Third, make Parliament and Commission the balancer for the weak. This has sometimes been stated as an intention and the Ukrainian war is an opportunity to see it in action. From refugee relief, through food crisis efforts, up to enforcement of fair competition with global giants, there is plenty of space to showcase that. The European Marshall Plan for Ukraine would be one of the biggest early tests of the persuasiveness of EU institutions in dialogue with “frugal” Northern member states.

Fourth, plan for the onshoring of supply chains within the EU. Globalisation cannot be rolled back, but economic calculus must account for heightened political risks as well as environmental responsibilities. This is why relocating supply chains to within the EU must be incentivised as much as possible. This would give Europe resilience and bargaining power— at the expense of some international competitiveness. It would, however, create such close codependencies within the union that economic and social cohesion would increase overtime.

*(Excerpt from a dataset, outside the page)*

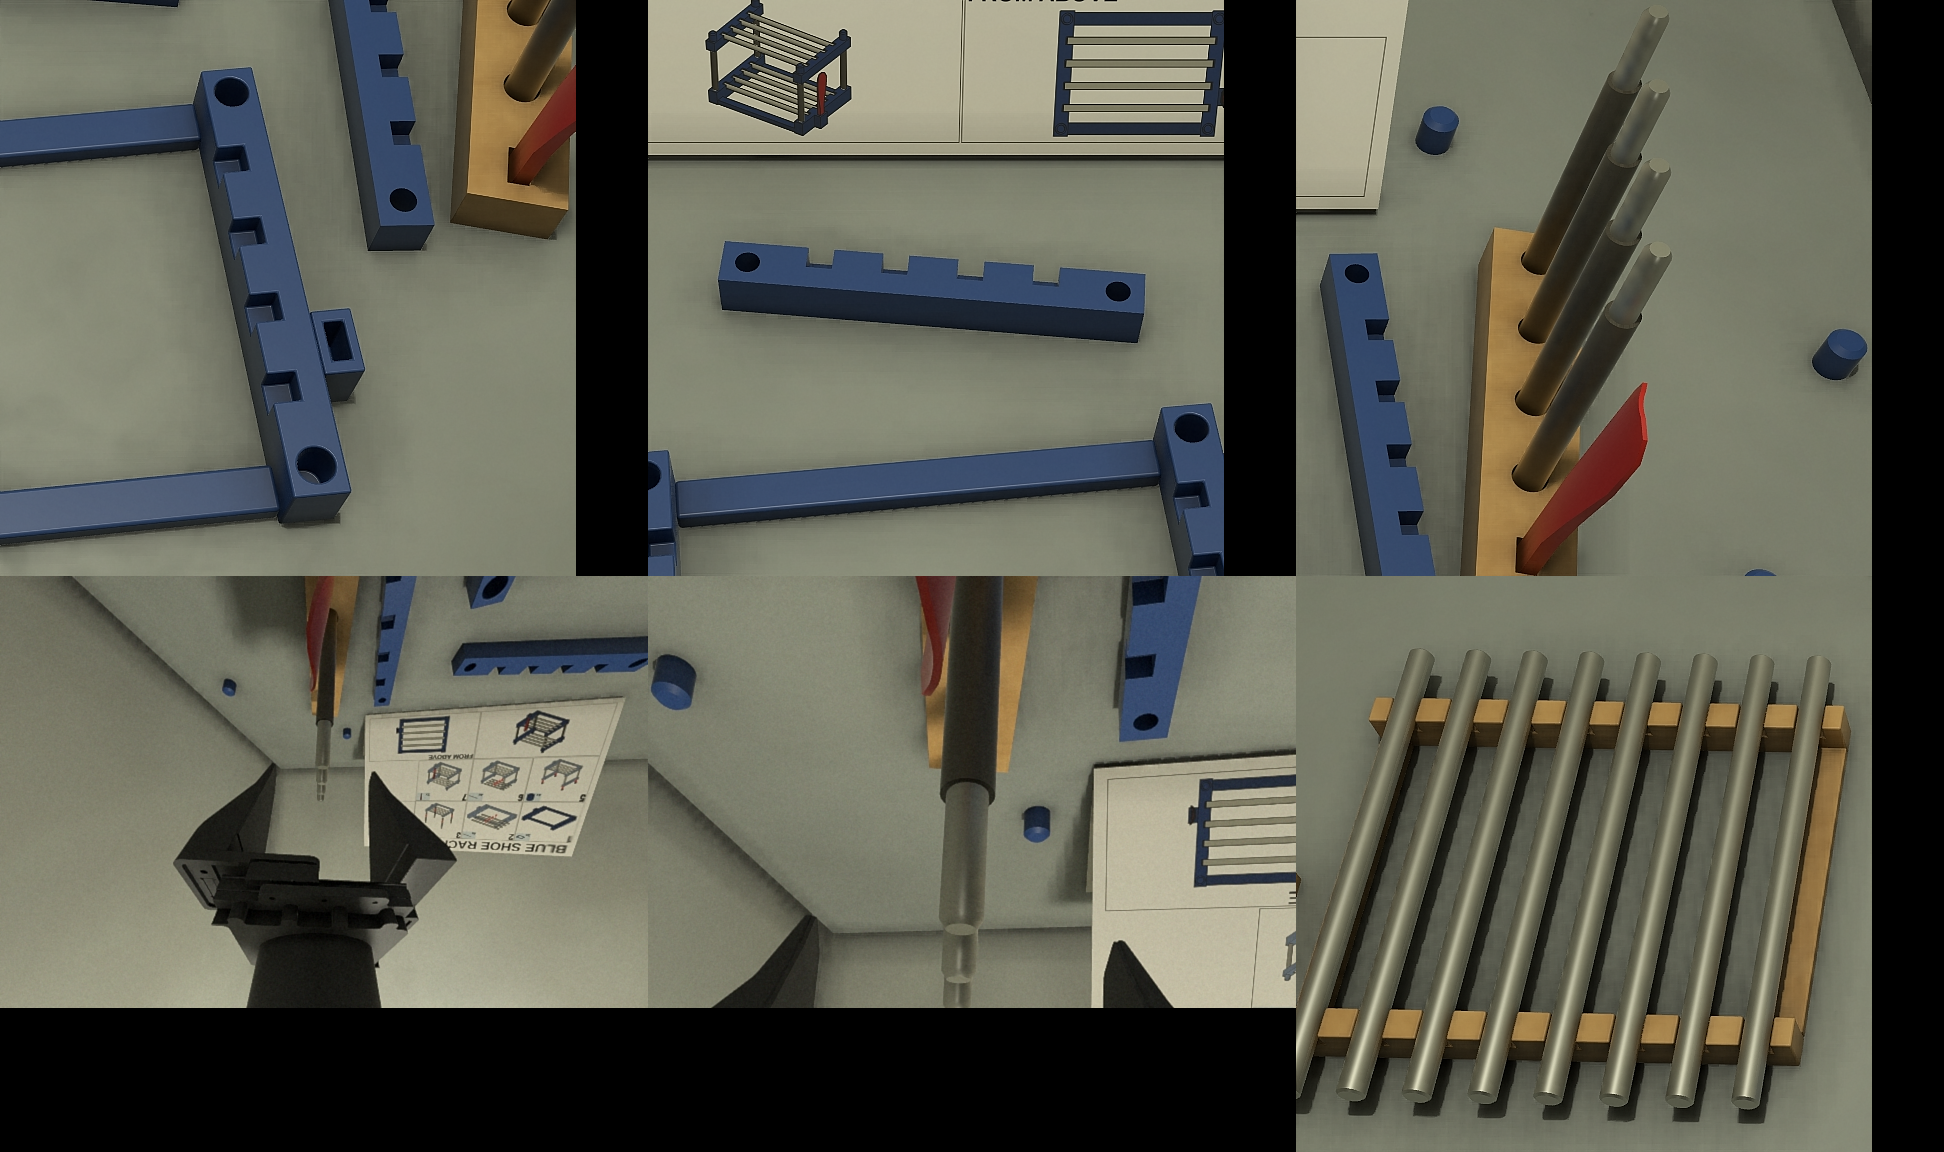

Today, German car manufacturers could not withstand blackmail from their joint-venture partners from other continents. But a unified and largely self-sufficient European sector with close to half a billion affluent consumers could withstand almost anything. This, however, can only happen in a new win-win settlement between member states.

The war in Ukraine can become a small European reset that will begin the continent’s redefinition and revival. The future of the European project might be shaped right now.


Krzysztof Mroczkowski is the leader of the civic association Europe, a Patient.